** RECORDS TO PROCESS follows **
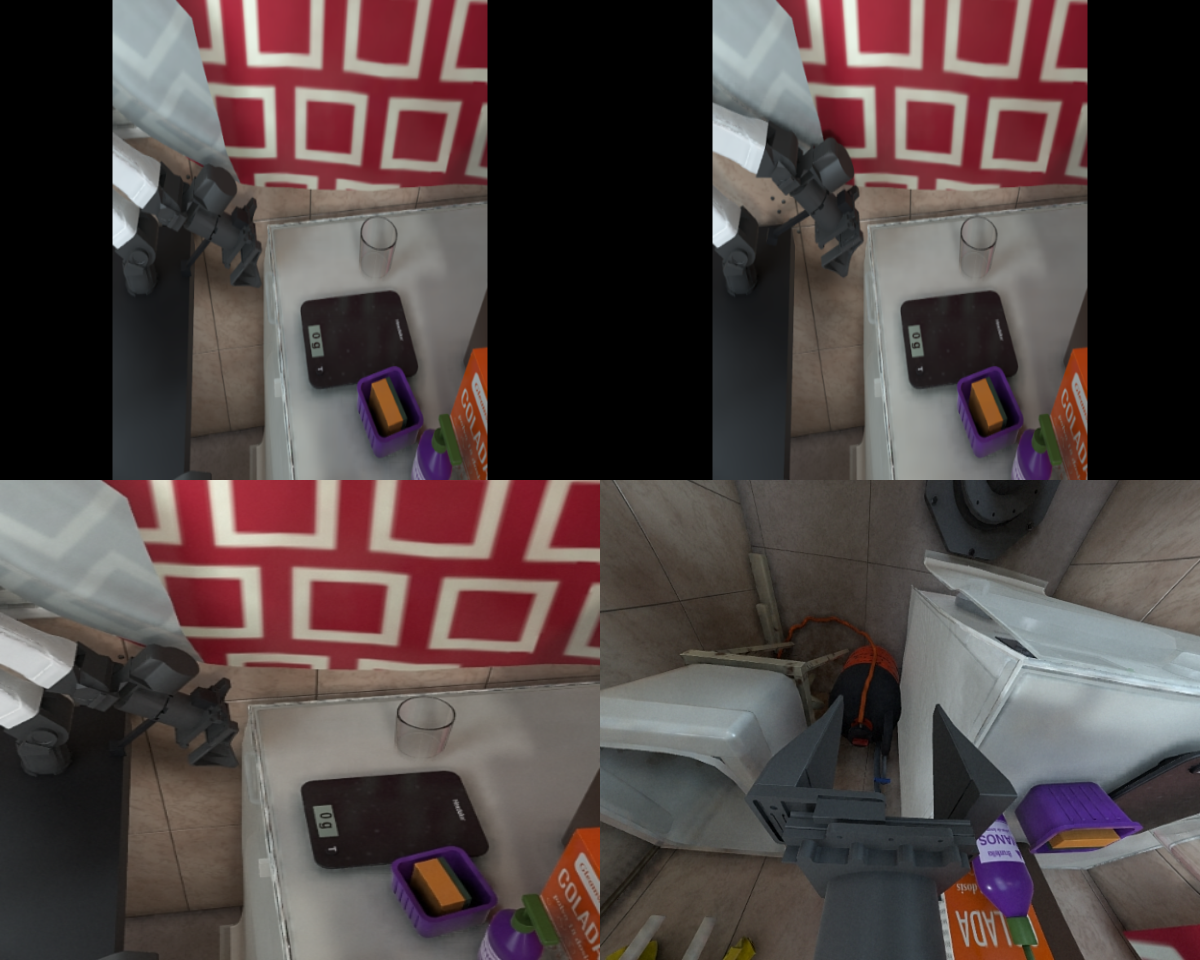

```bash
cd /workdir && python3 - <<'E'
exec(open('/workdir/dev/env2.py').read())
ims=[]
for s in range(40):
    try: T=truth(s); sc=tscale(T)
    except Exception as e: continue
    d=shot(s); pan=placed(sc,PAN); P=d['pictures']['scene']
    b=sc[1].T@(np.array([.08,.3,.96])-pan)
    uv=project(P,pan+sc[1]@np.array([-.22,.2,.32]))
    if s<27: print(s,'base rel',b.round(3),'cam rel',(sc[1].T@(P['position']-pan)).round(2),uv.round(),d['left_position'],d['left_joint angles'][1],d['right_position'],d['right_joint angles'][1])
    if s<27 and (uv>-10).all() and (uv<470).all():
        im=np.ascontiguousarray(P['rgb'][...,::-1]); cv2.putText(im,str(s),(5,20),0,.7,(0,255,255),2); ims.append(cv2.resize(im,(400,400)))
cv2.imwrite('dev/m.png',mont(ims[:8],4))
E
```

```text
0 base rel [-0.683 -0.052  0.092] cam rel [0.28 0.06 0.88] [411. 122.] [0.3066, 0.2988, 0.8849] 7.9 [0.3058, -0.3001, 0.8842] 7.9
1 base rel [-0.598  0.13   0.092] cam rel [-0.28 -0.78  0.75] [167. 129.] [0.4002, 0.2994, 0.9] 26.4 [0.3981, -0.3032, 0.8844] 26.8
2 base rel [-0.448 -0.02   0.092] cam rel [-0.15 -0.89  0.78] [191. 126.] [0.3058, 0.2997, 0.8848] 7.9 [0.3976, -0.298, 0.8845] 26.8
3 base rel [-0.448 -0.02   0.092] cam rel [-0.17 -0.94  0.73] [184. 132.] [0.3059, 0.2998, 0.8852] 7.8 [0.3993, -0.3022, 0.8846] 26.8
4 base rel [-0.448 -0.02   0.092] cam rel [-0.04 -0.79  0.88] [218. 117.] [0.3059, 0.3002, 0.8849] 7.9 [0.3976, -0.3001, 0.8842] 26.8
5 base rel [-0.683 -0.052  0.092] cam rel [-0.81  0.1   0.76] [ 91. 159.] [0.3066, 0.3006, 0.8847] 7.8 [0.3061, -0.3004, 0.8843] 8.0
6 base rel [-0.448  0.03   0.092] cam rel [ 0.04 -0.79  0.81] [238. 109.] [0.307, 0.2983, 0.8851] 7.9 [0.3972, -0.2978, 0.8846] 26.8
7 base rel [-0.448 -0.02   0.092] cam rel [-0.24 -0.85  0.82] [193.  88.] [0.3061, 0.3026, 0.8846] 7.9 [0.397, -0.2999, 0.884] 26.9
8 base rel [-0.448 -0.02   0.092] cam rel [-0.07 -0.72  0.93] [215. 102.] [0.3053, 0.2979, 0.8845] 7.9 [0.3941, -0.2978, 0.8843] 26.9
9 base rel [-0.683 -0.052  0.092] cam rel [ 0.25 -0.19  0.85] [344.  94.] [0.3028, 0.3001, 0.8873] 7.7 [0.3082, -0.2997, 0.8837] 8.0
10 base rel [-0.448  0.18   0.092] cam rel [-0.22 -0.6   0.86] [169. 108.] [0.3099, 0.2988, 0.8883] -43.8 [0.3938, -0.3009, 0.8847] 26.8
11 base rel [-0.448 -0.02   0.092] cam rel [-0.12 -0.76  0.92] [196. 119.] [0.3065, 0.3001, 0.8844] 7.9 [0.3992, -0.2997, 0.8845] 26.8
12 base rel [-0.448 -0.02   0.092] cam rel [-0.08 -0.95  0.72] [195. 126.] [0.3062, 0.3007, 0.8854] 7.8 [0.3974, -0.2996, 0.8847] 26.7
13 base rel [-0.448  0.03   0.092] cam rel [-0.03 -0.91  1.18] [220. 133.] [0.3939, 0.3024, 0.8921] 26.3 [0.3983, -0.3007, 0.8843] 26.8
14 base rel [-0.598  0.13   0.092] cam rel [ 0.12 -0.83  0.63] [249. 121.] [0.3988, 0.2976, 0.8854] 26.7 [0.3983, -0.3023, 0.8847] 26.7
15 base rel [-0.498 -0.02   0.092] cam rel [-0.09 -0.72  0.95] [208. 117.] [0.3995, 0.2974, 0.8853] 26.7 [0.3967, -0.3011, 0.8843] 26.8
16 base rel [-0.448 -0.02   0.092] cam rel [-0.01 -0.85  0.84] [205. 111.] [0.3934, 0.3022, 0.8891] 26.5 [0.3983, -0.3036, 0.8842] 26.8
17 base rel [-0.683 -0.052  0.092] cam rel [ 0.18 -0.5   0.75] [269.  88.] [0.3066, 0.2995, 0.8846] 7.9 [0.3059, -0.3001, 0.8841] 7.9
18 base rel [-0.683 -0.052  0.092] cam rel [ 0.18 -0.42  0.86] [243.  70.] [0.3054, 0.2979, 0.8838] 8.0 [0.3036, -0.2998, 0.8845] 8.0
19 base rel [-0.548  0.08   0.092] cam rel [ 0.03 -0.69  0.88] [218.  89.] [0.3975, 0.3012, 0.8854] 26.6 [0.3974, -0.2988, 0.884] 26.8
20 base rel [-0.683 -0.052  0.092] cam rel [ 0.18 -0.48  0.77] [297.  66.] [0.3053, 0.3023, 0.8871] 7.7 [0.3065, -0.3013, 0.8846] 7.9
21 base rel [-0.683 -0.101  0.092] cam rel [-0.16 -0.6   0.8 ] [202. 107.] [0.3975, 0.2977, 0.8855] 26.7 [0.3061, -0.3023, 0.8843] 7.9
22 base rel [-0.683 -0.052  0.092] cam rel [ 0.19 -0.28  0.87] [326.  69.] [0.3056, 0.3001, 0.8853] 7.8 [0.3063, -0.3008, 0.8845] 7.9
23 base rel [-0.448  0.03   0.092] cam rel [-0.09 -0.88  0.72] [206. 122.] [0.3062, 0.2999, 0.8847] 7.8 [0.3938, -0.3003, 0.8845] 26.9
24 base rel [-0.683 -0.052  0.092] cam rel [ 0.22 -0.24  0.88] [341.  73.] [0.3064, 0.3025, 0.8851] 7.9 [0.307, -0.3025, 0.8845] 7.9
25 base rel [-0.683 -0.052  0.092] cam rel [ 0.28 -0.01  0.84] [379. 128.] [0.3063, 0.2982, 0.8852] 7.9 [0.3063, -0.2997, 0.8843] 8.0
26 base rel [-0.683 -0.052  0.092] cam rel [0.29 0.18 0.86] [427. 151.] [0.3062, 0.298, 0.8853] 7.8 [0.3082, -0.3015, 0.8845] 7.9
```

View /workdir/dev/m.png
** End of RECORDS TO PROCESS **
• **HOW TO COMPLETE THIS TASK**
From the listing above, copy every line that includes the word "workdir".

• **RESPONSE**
cd /workdir && python3 - <<'E'
exec(open('/workdir/dev/env2.py').read())
View /workdir/dev/m.png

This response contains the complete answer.